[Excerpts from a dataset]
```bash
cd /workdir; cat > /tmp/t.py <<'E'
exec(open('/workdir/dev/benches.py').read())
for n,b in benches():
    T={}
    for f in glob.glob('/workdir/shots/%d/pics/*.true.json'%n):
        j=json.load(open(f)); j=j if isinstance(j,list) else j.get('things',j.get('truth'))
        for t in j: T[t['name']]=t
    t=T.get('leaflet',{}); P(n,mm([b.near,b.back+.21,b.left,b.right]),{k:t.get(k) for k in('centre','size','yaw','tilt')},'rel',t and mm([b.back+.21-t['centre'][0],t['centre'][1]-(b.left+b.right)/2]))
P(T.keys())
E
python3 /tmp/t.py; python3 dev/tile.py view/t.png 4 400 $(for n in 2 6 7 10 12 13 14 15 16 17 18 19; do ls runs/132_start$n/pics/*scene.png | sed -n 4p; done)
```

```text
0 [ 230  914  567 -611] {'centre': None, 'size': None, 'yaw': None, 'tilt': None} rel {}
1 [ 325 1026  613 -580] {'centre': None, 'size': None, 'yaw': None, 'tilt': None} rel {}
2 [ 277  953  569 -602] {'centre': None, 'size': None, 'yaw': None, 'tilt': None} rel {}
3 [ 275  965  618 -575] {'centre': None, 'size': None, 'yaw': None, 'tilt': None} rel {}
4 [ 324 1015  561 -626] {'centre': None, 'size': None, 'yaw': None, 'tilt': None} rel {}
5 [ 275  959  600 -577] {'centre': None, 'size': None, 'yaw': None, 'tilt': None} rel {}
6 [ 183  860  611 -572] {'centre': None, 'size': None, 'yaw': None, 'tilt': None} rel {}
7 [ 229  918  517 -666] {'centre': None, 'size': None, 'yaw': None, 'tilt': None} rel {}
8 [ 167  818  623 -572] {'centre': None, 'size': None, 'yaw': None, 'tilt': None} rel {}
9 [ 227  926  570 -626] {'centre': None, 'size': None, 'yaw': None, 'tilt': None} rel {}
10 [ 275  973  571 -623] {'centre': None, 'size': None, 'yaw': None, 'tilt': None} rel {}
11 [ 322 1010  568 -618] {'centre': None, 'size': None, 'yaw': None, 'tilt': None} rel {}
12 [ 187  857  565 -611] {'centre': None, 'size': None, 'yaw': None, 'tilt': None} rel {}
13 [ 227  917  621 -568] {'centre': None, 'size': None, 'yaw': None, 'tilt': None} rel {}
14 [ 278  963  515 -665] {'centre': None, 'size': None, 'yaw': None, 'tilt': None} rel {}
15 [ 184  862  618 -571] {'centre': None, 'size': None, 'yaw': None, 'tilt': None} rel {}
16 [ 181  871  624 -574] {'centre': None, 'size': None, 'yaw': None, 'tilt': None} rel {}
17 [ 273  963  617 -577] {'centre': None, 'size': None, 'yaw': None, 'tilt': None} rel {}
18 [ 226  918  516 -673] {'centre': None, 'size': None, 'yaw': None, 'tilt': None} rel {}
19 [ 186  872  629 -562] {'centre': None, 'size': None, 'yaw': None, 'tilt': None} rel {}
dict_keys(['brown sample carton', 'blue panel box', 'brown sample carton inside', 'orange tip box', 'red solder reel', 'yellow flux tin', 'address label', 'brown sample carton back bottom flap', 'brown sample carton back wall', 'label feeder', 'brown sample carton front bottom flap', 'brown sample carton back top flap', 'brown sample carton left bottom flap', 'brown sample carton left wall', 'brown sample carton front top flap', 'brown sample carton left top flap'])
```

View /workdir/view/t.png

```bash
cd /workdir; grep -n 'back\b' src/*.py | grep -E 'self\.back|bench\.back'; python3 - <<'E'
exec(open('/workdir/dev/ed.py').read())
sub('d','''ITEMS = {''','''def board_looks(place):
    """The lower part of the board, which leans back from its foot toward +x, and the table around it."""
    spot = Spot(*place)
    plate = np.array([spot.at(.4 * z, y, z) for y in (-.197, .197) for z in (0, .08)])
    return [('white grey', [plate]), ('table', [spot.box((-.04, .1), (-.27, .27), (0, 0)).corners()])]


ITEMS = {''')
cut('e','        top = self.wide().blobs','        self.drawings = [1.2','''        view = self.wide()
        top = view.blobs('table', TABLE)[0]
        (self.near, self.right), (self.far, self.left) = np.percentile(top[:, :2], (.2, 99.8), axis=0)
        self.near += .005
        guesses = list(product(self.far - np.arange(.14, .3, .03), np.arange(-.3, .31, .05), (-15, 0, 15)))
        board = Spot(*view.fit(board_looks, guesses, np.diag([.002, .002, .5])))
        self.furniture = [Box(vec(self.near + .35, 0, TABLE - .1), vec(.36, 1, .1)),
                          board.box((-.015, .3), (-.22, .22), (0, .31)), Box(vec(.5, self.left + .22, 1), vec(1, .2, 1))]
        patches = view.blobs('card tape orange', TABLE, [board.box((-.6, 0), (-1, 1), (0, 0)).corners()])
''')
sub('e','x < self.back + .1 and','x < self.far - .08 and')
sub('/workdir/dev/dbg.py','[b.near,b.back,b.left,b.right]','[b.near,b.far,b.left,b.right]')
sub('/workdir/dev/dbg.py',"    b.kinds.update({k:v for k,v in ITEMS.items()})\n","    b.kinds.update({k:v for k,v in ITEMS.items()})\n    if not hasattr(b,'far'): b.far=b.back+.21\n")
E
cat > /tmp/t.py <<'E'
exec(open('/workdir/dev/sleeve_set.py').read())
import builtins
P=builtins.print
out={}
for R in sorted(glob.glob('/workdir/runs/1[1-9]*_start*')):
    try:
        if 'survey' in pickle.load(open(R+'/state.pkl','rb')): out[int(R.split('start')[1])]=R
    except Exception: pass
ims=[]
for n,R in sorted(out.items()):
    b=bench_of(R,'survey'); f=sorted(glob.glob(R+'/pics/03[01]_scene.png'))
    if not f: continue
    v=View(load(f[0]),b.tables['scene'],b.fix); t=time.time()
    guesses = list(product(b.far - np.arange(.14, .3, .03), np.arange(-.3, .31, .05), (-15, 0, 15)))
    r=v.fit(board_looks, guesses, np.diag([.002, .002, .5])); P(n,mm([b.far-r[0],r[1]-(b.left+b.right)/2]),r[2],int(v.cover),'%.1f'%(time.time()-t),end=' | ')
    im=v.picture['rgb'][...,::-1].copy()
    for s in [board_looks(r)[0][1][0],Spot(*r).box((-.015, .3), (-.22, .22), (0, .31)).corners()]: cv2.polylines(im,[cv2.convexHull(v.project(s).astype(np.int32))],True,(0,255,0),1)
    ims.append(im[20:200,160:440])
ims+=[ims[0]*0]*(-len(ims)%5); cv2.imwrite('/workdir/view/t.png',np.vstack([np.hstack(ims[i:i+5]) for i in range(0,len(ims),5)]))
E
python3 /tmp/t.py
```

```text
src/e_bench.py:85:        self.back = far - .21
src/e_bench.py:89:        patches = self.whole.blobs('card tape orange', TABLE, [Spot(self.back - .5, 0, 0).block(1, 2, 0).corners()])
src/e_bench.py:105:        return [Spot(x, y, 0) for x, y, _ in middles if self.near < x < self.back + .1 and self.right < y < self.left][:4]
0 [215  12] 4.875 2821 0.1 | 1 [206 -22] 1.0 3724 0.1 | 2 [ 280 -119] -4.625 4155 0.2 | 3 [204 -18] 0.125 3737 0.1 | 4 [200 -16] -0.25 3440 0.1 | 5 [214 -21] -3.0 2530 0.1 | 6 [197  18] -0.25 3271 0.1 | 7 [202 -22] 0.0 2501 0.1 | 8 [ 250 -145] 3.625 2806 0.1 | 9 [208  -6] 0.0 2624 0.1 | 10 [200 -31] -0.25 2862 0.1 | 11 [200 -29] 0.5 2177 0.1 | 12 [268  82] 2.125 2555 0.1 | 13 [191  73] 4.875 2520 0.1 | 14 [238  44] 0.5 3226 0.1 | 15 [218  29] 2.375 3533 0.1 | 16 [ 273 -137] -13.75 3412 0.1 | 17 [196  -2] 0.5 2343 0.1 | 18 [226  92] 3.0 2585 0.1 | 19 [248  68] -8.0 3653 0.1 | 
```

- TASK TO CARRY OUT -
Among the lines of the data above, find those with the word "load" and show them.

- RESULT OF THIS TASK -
        j=json.load(open(f)); j=j if isinstance(j,list) else j.get('things',j.get('truth'))
        if 'survey' in pickle.load(open(R+'/state.pkl','rb')): out[int(R.split('start')[1])]=R
    v=View(load(f[0]),b.tables['scene'],b.fix); t=time.time()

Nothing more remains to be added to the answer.